At domestic level, in First Class cricket Moeen would either open or be first drop, JB would find himself positioned at four or five and Woakes would come in at six. If England are to get a grip or at least be competitive in the 2017-18 Ashes then each of the aforementioned players must remember that they are top order batsmen, regardless of where they sit in the England line-up. They each have many a First Class century to their name. Moeen and Bairstow obviously have a few at Test level too and Woakes is capable of achieving such.

It’s this supposed strength in depth of England’s batting order that should be crucial in helping the team compete in Australia. England’s tail, in particular Stuart Broad, have regressed over recent times and are likely to be peppered with short stuff for the remainder of the series. For that reason it’s even more important that England’s engine room deliver. Of course it’s understandable that when there is less batting to come, a player will be more inclined to be extra aggressive and risky but Moeen and JB should be comforted by the knowledge that they’ve still got one (Woakes for JB) or two (JB and Woakes for Mo) quality batsman behind them.

Australia will be cocksure after their victory in the first Test in Brisbane but England were on top on more than one occasion during the series opener. If the visitors can put the home side under pressure again then they are there for the taking.

Switching to the home side’s batting, Usman Khawaja is under extreme pressure to convince otherwise his international career may become like Shaun Marsh.
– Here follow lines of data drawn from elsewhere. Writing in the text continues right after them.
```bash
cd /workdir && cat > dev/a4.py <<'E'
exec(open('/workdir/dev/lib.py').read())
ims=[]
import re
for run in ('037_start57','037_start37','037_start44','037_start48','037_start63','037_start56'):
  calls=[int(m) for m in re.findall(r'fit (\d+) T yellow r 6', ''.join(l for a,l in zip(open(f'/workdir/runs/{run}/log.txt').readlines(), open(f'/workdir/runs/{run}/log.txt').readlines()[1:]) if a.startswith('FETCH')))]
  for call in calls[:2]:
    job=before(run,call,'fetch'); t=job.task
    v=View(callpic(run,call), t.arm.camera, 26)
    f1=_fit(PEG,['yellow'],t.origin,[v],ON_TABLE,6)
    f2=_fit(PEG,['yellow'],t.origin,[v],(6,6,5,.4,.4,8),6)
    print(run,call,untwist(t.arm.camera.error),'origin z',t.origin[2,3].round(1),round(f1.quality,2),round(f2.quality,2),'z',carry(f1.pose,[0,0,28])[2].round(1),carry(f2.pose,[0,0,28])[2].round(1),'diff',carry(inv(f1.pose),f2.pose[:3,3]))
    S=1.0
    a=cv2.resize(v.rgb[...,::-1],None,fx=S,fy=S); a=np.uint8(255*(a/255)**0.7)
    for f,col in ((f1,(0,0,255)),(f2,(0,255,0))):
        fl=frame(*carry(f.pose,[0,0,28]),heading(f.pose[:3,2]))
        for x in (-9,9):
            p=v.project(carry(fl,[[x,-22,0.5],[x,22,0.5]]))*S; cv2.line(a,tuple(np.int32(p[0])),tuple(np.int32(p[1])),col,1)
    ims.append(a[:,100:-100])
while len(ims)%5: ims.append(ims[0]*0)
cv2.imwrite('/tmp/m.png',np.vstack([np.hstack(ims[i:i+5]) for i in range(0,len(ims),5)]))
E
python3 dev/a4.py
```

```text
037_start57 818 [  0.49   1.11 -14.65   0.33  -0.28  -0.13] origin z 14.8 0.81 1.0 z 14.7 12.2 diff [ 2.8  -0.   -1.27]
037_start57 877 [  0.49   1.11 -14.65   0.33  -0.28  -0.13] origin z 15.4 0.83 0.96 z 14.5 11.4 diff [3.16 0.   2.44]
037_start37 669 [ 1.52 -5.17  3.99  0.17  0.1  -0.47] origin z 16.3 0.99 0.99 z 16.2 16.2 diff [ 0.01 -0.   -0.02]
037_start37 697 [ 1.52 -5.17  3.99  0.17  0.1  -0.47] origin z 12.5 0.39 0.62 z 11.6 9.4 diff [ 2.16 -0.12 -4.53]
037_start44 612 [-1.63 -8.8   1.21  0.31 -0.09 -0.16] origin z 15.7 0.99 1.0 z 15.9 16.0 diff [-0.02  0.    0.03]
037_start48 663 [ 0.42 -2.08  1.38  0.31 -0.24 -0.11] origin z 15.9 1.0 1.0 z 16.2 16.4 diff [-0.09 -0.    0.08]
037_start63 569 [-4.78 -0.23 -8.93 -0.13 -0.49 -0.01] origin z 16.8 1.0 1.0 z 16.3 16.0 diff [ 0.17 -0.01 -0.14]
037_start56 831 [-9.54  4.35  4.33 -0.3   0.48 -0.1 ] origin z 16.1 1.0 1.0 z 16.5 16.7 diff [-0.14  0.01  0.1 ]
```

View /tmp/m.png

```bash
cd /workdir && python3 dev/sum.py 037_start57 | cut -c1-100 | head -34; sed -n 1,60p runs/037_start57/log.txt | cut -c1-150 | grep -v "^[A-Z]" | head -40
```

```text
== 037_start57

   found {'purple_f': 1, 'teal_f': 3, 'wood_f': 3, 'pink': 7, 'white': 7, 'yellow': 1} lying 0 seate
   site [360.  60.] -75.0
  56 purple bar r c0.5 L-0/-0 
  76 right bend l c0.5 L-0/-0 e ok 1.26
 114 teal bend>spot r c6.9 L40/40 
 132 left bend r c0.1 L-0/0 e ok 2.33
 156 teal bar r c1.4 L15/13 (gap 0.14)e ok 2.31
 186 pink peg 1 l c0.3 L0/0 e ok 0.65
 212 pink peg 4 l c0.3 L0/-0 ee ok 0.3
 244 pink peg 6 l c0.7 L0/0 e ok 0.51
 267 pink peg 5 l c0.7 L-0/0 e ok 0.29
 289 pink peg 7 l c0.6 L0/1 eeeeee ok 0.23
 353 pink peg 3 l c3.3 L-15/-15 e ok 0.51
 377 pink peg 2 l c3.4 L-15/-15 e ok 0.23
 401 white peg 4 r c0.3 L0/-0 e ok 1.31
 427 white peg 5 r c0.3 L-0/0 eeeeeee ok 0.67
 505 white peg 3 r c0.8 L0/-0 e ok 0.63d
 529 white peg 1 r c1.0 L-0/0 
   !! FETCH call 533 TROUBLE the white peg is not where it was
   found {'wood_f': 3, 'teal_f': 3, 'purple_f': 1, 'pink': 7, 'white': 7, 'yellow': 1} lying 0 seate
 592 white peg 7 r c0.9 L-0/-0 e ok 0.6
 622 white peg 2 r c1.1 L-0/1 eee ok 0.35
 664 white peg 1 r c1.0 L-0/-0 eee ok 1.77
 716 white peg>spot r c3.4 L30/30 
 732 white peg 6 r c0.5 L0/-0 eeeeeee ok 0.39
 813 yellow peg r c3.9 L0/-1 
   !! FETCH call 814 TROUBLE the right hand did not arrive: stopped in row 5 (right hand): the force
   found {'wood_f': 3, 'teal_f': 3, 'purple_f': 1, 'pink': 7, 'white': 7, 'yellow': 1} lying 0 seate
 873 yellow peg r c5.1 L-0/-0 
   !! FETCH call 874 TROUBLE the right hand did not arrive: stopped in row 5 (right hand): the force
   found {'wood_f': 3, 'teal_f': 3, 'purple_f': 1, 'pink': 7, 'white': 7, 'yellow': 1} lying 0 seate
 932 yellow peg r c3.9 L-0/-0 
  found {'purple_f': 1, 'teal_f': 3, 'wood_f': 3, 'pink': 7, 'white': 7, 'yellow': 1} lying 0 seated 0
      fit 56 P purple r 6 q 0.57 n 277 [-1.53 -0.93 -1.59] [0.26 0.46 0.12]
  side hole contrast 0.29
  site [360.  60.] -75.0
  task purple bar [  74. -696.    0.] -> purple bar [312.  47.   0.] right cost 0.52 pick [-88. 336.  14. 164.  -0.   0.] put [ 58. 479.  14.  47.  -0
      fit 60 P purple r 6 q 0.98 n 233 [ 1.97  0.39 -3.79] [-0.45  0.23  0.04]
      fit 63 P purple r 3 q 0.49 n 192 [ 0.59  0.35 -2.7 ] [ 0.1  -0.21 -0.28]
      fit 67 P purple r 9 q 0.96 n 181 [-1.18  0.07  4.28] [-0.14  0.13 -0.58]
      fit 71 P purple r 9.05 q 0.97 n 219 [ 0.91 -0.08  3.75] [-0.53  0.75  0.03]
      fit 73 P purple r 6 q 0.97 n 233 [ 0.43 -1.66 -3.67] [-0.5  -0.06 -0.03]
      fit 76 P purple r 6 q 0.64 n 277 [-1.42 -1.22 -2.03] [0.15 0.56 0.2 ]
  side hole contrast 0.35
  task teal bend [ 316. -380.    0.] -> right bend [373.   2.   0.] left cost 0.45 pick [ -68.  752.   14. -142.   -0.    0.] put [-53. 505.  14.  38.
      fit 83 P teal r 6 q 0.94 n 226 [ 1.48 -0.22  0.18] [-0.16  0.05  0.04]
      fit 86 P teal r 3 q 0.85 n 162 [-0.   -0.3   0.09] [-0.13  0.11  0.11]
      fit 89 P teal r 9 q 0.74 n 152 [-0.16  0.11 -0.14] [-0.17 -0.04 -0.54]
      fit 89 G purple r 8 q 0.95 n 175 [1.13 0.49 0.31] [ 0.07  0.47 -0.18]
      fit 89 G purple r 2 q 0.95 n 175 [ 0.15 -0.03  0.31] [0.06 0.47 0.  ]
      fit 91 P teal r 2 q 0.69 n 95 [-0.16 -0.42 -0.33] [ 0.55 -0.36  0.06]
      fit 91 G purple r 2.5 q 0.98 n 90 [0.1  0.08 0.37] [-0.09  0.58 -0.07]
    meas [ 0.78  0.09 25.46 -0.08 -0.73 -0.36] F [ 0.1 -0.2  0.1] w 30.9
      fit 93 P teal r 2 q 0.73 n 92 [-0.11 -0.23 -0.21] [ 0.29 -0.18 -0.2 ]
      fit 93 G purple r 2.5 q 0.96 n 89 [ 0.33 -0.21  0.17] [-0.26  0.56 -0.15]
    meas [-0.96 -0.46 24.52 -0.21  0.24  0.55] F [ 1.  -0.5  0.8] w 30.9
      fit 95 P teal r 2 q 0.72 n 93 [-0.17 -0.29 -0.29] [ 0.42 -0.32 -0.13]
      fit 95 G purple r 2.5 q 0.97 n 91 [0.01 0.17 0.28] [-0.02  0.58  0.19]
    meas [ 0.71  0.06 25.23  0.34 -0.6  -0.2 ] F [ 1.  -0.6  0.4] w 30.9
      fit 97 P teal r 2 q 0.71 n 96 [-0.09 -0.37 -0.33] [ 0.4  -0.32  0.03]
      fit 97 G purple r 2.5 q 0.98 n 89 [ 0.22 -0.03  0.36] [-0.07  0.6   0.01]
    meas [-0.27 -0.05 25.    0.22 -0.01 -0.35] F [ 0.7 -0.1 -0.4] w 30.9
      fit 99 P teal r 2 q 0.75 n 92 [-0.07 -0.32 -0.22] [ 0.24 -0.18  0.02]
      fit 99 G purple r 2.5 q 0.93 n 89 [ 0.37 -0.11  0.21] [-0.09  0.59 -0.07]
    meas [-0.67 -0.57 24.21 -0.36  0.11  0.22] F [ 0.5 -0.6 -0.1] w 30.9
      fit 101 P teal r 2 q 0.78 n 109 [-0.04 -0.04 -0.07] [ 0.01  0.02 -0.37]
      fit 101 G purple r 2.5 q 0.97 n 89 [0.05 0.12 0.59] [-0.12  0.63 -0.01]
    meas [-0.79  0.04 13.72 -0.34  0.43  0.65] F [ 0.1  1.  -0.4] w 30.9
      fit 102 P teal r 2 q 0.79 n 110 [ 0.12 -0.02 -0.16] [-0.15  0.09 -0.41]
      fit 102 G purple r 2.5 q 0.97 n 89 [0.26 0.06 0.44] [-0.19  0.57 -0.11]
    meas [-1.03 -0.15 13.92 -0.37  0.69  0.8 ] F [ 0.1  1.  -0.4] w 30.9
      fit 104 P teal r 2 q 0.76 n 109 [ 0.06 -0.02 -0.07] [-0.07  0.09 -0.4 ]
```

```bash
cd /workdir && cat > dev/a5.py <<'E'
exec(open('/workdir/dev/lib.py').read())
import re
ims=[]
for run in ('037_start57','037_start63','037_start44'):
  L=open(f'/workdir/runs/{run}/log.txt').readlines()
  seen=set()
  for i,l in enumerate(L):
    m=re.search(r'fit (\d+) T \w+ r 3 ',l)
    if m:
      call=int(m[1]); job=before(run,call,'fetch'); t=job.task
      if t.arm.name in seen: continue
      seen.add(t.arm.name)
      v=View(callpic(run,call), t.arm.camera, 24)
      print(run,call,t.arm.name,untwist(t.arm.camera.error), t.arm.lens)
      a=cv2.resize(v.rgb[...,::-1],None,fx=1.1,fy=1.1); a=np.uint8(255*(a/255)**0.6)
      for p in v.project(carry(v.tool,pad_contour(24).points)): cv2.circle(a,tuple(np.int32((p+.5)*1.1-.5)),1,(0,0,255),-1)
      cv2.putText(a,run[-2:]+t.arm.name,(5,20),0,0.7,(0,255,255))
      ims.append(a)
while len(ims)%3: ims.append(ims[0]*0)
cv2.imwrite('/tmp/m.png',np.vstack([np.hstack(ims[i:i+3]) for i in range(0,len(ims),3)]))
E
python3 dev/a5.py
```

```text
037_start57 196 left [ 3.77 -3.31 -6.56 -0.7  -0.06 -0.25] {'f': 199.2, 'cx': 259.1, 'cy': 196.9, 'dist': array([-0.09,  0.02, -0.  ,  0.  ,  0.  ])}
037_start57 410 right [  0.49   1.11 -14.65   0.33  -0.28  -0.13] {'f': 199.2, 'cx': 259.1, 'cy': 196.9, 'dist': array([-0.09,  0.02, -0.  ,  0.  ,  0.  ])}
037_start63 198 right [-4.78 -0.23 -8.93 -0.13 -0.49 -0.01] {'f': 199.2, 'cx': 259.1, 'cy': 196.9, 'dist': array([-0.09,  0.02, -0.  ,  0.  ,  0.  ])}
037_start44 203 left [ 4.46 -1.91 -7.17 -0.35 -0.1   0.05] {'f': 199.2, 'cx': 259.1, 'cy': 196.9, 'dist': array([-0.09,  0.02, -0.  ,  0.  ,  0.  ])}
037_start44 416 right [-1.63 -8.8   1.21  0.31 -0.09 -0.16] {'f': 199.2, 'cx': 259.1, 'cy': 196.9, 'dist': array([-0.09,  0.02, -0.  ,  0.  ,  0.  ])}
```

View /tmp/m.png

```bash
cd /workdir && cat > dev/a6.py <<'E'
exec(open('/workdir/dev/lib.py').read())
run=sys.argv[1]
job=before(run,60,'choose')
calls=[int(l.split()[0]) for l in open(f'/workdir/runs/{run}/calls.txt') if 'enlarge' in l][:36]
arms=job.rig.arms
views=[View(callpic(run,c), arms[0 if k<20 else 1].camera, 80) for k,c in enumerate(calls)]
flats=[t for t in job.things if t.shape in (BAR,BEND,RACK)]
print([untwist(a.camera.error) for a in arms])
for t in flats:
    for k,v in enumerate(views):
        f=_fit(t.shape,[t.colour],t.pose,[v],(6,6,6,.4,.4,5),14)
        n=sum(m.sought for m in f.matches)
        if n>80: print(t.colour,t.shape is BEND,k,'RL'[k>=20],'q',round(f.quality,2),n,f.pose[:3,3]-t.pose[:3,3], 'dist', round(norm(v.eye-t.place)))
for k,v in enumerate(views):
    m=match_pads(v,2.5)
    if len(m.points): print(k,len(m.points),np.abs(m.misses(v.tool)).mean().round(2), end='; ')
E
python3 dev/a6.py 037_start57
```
Marsh is another man who remains under pressure and unloved by some, that’s despite a vital half-century in Brisbane. Wicketkeeper Tim Paine is also part of the Ozzies’ batting line-up and his domestic record won’t fill any home fans with confidence. England may need to turn to the likes of Mark Wood, Craig Overton or more excitingly Tom Curran, if they are to exploit Australia’s weaknesses.

It’s quite simple then. Bat like batsmen and bowl better. That’s England’s tactical pep talk ahead of the second Test in Adelaide. Come on boys!